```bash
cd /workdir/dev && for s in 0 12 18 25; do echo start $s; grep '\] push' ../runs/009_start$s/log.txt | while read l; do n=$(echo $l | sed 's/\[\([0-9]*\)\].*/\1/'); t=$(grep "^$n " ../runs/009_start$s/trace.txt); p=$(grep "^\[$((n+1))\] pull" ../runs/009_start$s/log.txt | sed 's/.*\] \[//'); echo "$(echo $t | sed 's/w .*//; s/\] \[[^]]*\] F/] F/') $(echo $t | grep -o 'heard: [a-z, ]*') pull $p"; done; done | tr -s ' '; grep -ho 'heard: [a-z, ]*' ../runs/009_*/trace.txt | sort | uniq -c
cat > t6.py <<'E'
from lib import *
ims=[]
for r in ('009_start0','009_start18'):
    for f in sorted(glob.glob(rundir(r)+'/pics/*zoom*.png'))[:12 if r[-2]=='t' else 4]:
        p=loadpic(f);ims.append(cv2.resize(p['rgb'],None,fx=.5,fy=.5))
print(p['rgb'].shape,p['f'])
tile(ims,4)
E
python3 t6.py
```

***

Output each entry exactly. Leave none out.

```bash
cd /workdir/dev && for s in 0 12 18 25; do echo start $s; grep '\] push' ../runs/009_start$s/log.txt | while read l; do n=$(echo $l | sed 's/\[\([0-9]*\)\].*/\1/'); t=$(grep "^$n " ../runs/009_start$s/trace.txt); p=$(grep "^\[$((n+1))\] pull" ../runs/009_start$s/log.txt | sed 's/.*\] \[//'); echo "$(echo $t | sed 's/w .*//; s/\] \[[^]]*\] F/] F/') $(echo $t | grep -o 'heard: [a-z, ]*') pull $p"; done; done | tr -s ' '; grep -ho 'heard: [a-z, ]*' ../runs/009_*/trace.txt | sort | uniq -c
cat > t6.py <<'E'
from lib import *
ims=[]
for r in ('009_start0','009_start18'):
    for f in sorted(glob.glob(rundir(r)+'/pics/*zoom*.png'))[:12 if r[-2]=='t' else 4]:
        p=loadpic(f);ims.append(cv2.resize(p['rgb'],None,fx=.5,fy=.5))
print(p['rgb'].shape,p['f'])
tile(ims,4)
E
python3 t6.py
```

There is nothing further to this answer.